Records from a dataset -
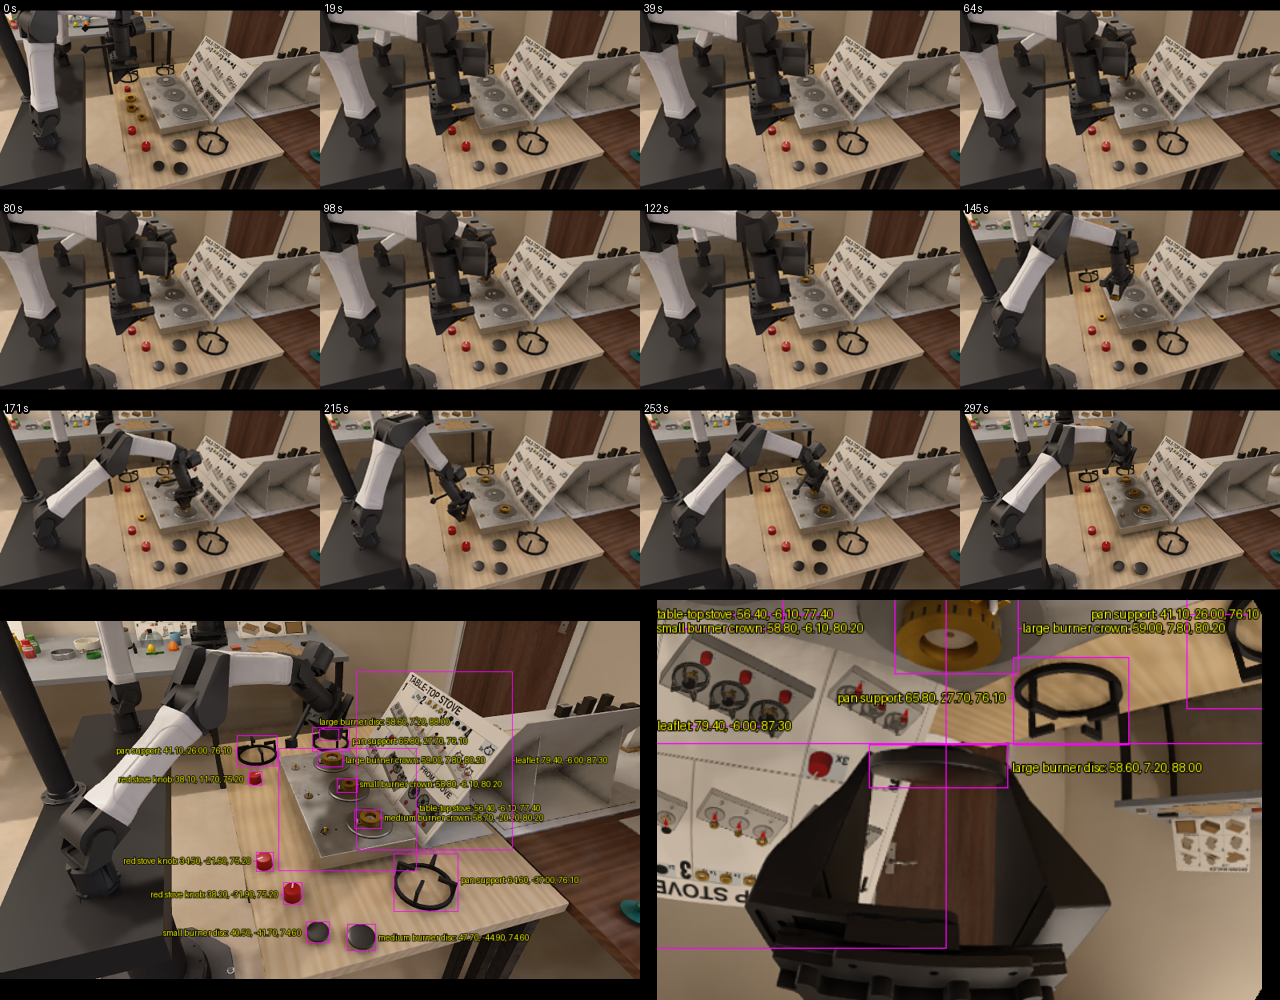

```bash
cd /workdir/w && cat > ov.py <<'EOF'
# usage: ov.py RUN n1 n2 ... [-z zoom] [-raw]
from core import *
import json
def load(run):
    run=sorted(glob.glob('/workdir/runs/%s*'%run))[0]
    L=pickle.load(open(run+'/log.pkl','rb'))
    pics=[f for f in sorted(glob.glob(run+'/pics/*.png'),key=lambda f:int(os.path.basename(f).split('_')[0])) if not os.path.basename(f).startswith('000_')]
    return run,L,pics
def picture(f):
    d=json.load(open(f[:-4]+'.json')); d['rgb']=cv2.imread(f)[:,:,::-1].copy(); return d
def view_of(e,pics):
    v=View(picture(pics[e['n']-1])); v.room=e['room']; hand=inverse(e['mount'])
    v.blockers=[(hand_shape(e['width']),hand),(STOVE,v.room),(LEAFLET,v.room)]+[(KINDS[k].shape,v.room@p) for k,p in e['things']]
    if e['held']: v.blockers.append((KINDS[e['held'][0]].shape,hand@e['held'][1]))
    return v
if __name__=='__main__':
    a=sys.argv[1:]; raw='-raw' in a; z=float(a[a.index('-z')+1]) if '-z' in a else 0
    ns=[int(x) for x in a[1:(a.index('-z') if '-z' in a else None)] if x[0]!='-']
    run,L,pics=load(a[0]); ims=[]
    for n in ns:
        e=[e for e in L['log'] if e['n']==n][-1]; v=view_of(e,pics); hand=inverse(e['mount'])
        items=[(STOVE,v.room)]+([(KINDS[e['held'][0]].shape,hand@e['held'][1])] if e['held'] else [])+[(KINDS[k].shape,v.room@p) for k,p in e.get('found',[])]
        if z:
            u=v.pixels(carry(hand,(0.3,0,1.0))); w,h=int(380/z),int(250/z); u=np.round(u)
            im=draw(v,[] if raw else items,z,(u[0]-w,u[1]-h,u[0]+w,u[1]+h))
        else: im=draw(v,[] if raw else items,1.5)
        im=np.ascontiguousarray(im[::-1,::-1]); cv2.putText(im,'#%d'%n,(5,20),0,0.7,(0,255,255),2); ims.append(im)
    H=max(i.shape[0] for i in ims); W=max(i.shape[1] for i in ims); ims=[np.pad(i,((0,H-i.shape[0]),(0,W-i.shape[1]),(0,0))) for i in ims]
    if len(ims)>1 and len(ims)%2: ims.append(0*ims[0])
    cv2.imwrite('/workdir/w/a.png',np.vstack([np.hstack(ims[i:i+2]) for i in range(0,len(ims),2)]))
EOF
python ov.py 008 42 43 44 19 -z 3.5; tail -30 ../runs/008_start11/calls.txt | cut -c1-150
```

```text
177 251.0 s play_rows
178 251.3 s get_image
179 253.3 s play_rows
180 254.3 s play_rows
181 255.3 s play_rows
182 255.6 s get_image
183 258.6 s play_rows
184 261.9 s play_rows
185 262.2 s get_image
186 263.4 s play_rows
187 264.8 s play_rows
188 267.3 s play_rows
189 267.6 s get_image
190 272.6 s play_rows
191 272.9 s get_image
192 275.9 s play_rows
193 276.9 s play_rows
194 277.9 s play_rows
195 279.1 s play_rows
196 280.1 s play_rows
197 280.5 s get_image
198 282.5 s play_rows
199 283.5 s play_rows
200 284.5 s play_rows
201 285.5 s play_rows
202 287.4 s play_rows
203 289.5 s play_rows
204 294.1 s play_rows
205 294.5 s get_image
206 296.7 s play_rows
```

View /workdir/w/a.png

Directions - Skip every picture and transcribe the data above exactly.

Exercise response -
```bash
cd /workdir/w && cat > ov.py <<'EOF'
# usage: ov.py RUN n1 n2 ... [-z zoom] [-raw]
from core import *
import json
def load(run):
    run=sorted(glob.glob('/workdir/runs/%s*'%run))[0]
    L=pickle.load(open(run+'/log.pkl','rb'))
    pics=[f for f in sorted(glob.glob(run+'/pics/*.png'),key=lambda f:int(os.path.basename(f).split('_')[0])) if not os.path.basename(f).startswith('000_')]
    return run,L,pics
def picture(f):
    d=json.load(open(f[:-4]+'.json')); d['rgb']=cv2.imread(f)[:,:,::-1].copy(); return d
def view_of(e,pics):
    v=View(picture(pics[e['n']-1])); v.room=e['room']; hand=inverse(e['mount'])
    v.blockers=[(hand_shape(e['width']),hand),(STOVE,v.room),(LEAFLET,v.room)]+[(KINDS[k].shape,v.room@p) for k,p in e['things']]
    if e['held']: v.blockers.append((KINDS[e['held'][0]].shape,hand@e['held'][1]))
    return v
if __name__=='__main__':
    a=sys.argv[1:]; raw='-raw' in a; z=float(a[a.index('-z')+1]) if '-z' in a else 0
    ns=[int(x) for x in a[1:(a.index('-z') if '-z' in a else None)] if x[0]!='-']
    run,L,pics=load(a[0]); ims=[]
    for n in ns:
        e=[e for e in L['log'] if e['n']==n][-1]; v=view_of(e,pics); hand=inverse(e['mount'])
        items=[(STOVE,v.room)]+([(KINDS[e['held'][0]].shape,hand@e['held'][1])] if e['held'] else [])+[(KINDS[k].shape,v.room@p) for k,p in e.get('found',[])]
        if z:
            u=v.pixels(carry(hand,(0.3,0,1.0))); w,h=int(380/z),int(250/z); u=np.round(u)
            im=draw(v,[] if raw else items,z,(u[0]-w,u[1]-h,u[0]+w,u[1]+h))
        else: im=draw(v,[] if raw else items,1.5)
        im=np.ascontiguousarray(im[::-1,::-1]); cv2.putText(im,'#%d'%n,(5,20),0,0.7,(0,255,255),2); ims.append(im)
    H=max(i.shape[0] for i in ims); W=max(i.shape[1] for i in ims); ims=[np.pad(i,((0,H-i.shape[0]),(0,W-i.shape[1]),(0,0))) for i in ims]
    if len(ims)>1 and len(ims)%2: ims.append(0*ims[0])
    cv2.imwrite('/workdir/w/a.png',np.vstack([np.hstack(ims[i:i+2]) for i in range(0,len(ims),2)]))
EOF
python ov.py 008 42 43 44 19 -z 3.5; tail -30 ../runs/008_start11/calls.txt | cut -c1-150
```

```text
177 251.0 s play_rows
178 251.3 s get_image
179 253.3 s play_rows
180 254.3 s play_rows
181 255.3 s play_rows
182 255.6 s get_image
183 258.6 s play_rows
184 261.9 s play_rows
185 262.2 s get_image
186 263.4 s play_rows
187 264.8 s play_rows
188 267.3 s play_rows
189 267.6 s get_image
190 272.6 s play_rows
191 272.9 s get_image
192 275.9 s play_rows
193 276.9 s play_rows
194 277.9 s play_rows
195 279.1 s play_rows
196 280.1 s play_rows
197 280.5 s get_image
198 282.5 s play_rows
199 283.5 s play_rows
200 284.5 s play_rows
201 285.5 s play_rows
202 287.4 s play_rows
203 289.5 s play_rows
204 294.1 s play_rows
205 294.5 s get_image
206 296.7 s play_rows
```

View /workdir/w/a.png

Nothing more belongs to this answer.